A LONG AND SANDING ROAD
However, Fitch Solutions’ Cobb said it would be years before European political support for hydrogen-powered cars resulted in significant sales.
In fact, auto consultancy LMC predicts that various uses of hydrogen – in commercial vehicles, aviation, and energy storage – would drive its adoption in passenger cars, but in the longer term.
“We’re not going to make it anytime soon,” said LMC senior powertrain analyst Sam Adham. LMC estimates that hydrogen fuel cell models will account for only 0.1% of sales in Europe in 2030, and sales will only pick up after 2035.
Disagreements remain about the prospects for technology in the global automotive industry and even within auto companies.

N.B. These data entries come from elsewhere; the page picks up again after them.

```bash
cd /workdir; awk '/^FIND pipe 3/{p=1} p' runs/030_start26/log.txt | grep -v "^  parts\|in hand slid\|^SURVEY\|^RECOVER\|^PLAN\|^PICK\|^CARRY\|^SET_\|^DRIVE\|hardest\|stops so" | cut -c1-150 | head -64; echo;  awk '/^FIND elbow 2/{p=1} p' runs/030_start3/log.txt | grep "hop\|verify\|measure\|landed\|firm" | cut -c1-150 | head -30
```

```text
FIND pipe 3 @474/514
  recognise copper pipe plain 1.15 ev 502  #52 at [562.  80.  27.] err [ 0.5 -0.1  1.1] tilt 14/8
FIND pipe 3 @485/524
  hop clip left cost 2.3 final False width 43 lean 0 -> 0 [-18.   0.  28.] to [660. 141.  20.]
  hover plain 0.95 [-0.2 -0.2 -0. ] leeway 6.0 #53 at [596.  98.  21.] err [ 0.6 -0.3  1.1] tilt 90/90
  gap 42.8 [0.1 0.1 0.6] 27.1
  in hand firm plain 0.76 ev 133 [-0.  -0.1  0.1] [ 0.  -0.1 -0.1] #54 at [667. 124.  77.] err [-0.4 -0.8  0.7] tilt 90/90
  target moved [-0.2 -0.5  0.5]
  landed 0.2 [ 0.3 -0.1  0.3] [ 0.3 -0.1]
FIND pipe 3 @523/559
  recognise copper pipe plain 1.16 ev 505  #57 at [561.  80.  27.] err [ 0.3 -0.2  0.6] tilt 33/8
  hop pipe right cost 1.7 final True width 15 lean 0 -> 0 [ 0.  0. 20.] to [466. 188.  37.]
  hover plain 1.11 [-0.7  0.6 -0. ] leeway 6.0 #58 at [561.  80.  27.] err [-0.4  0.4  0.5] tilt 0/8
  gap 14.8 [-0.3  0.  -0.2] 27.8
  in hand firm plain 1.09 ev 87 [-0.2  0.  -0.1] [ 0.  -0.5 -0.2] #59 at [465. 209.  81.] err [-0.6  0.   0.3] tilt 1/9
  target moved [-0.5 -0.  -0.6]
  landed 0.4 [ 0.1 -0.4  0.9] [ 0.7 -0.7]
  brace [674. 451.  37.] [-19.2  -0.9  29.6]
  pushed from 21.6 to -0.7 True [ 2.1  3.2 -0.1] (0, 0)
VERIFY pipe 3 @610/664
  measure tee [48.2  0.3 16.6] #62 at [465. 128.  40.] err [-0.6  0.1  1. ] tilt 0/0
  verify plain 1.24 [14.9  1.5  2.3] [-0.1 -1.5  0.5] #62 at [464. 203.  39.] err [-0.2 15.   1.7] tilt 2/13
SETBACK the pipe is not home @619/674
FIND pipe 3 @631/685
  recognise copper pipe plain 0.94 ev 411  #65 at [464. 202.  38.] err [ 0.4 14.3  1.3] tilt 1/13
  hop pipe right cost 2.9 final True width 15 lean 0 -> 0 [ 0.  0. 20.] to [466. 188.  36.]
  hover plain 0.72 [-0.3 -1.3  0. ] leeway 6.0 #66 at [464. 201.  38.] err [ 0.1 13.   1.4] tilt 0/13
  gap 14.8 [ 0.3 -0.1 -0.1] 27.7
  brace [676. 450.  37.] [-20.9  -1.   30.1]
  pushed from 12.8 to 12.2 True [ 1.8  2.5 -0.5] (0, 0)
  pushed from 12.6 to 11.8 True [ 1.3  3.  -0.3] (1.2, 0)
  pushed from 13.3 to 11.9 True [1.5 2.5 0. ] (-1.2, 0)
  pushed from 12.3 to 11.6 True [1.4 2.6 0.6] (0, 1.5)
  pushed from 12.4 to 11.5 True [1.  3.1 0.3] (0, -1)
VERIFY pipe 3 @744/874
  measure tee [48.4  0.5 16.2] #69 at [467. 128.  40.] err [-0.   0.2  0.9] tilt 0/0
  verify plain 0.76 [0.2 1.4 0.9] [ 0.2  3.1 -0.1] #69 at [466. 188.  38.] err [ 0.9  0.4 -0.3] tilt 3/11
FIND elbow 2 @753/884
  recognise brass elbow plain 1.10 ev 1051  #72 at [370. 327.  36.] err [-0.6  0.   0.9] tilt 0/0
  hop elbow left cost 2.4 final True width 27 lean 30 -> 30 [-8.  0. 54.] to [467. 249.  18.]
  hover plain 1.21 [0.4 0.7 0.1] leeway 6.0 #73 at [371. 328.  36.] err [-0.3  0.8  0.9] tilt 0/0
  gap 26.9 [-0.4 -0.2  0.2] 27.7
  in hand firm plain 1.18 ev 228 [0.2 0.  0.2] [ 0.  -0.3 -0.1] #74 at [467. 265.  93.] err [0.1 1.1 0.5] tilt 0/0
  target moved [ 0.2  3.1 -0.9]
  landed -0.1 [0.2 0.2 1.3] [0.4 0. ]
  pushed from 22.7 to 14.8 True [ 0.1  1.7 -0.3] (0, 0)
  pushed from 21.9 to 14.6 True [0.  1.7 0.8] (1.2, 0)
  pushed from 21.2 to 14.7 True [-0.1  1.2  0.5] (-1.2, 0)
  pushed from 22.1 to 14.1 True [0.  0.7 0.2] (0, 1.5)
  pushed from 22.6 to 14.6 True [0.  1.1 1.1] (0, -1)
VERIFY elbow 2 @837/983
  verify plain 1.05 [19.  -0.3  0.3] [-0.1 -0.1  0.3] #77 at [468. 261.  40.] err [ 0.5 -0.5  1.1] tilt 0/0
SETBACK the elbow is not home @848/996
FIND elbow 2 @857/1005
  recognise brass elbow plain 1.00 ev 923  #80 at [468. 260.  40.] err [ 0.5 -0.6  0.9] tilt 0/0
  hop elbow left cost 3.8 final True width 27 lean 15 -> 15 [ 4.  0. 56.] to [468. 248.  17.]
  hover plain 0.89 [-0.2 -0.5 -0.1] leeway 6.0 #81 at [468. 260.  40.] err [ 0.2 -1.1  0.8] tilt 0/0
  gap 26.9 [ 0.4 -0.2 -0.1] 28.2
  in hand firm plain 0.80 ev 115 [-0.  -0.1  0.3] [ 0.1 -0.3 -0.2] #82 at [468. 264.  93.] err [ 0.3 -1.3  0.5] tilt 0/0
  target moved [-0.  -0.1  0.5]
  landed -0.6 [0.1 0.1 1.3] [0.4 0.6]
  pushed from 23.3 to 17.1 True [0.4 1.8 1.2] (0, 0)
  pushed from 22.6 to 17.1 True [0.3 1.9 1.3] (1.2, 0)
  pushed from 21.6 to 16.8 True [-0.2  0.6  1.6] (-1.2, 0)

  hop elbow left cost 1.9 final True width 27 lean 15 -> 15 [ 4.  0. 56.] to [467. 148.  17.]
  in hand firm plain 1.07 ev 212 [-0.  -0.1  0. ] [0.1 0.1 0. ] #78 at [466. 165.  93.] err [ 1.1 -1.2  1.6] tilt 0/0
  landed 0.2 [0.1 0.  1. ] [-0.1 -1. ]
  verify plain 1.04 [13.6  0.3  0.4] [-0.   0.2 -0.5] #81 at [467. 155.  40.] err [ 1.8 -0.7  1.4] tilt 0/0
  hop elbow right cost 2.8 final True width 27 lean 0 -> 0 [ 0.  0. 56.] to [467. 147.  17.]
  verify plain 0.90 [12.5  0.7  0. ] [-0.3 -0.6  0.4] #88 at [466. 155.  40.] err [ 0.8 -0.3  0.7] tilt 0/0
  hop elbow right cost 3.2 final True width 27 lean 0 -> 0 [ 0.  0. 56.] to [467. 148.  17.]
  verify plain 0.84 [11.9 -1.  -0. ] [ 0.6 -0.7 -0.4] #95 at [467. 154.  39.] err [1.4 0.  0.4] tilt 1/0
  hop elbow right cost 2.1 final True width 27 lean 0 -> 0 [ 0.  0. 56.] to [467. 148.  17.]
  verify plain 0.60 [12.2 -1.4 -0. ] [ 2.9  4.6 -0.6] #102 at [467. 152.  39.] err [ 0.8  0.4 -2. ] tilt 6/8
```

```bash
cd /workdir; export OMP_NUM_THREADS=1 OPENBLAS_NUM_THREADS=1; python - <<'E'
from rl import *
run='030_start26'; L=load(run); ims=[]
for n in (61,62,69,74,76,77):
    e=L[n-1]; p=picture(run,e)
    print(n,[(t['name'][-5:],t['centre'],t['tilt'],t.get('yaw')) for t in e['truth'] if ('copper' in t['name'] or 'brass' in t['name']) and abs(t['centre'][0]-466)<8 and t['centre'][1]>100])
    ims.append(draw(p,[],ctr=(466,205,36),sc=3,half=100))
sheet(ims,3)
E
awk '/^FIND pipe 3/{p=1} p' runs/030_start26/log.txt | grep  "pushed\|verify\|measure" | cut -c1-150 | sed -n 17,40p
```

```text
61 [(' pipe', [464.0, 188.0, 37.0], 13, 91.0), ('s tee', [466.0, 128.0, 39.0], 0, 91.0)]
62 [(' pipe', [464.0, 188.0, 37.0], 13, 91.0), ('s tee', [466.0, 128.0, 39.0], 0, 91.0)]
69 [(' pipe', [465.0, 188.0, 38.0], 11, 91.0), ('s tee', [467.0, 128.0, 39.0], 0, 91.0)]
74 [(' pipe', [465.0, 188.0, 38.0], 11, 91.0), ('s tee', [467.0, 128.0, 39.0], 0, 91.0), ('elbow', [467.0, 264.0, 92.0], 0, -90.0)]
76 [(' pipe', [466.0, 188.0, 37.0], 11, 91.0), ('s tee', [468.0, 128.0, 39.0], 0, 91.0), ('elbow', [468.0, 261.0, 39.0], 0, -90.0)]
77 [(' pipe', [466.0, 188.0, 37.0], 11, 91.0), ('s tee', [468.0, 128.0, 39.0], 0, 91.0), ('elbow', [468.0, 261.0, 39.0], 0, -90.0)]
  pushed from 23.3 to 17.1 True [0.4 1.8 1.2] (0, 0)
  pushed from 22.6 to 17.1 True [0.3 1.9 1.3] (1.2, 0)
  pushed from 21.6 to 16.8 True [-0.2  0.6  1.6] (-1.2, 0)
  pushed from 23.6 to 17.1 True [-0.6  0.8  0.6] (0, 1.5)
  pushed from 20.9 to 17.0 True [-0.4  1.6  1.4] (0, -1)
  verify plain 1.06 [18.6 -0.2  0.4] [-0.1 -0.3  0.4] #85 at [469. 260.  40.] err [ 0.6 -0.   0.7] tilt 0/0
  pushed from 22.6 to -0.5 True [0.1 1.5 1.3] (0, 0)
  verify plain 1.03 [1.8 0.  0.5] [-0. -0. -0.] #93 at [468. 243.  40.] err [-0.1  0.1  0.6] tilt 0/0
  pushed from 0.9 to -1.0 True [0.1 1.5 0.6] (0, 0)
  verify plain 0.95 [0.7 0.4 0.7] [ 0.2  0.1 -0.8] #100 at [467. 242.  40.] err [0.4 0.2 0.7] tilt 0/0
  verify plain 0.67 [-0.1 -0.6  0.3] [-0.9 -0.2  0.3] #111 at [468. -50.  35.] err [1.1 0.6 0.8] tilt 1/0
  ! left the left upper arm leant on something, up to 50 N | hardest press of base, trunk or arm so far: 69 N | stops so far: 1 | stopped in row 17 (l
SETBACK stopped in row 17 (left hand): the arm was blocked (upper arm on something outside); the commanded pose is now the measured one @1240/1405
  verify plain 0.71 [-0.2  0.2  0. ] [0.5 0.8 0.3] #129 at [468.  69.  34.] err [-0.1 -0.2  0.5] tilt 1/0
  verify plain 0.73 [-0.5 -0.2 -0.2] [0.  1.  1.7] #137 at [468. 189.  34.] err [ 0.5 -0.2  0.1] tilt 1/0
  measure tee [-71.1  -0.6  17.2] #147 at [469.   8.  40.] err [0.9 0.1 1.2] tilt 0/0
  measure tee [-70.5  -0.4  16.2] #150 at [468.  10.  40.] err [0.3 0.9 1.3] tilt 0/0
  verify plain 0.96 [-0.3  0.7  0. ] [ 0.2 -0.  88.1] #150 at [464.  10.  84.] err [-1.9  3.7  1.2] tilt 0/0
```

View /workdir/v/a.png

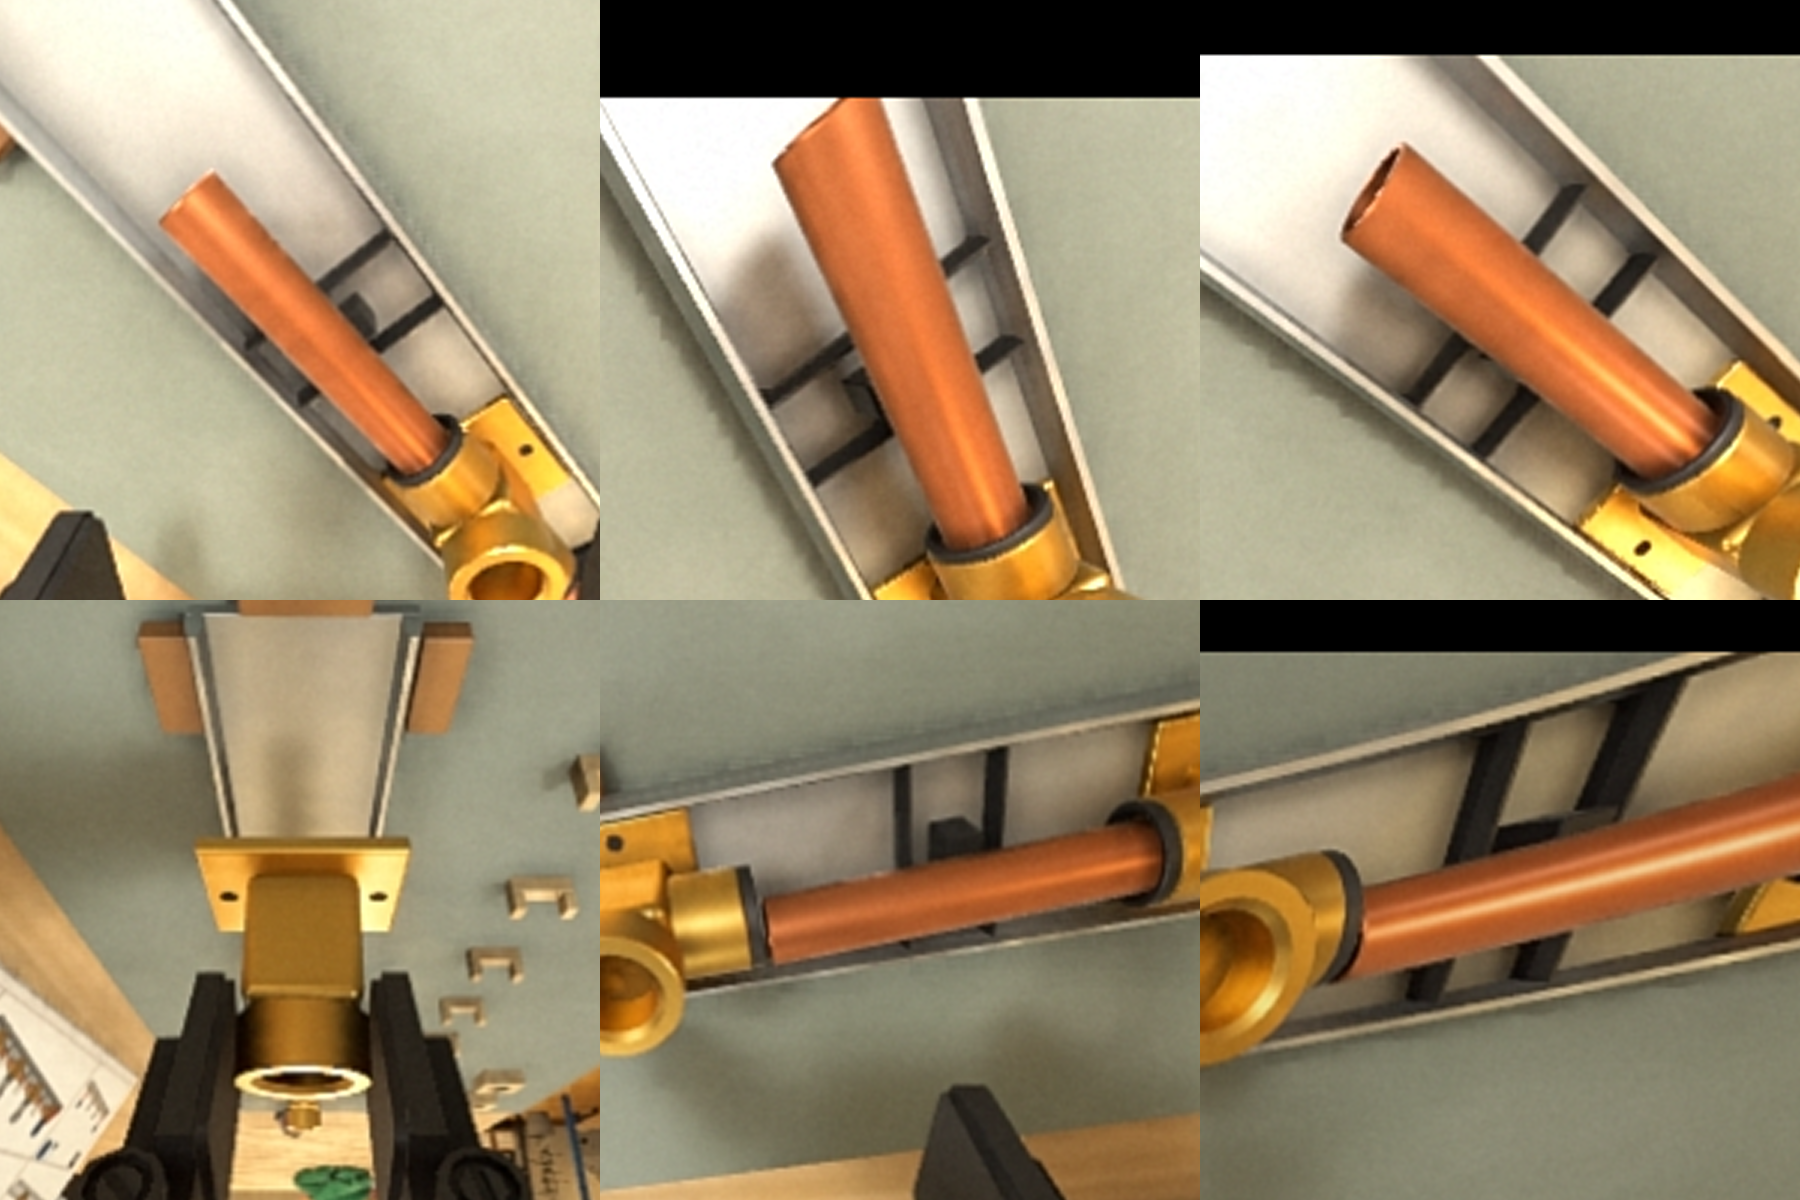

VW’s Audi unit is researching fuel cells, for example, but Volkswagen Group CEO Herbert Diess has spoken out against hydrogen-powered cars.
“The hydrogen car has not proven to be a solution to climate change,” he said in a tweet this year. “Sham debates are a waste of time.”
Stephan Herbst, General Manager of Toyota in Europe, sees it differently.
In his role as a member of the Hydrogen Council business group, which predicts hydrogen will power more than 400 million cars by 2050, Herbst said he was confident that governments had now set ambitious CO2 reduction targets that they would put hydrogen alongside the battery propel electric cars.
“We firmly believe that this is not a question of either or,” he added. “We need both technologies.”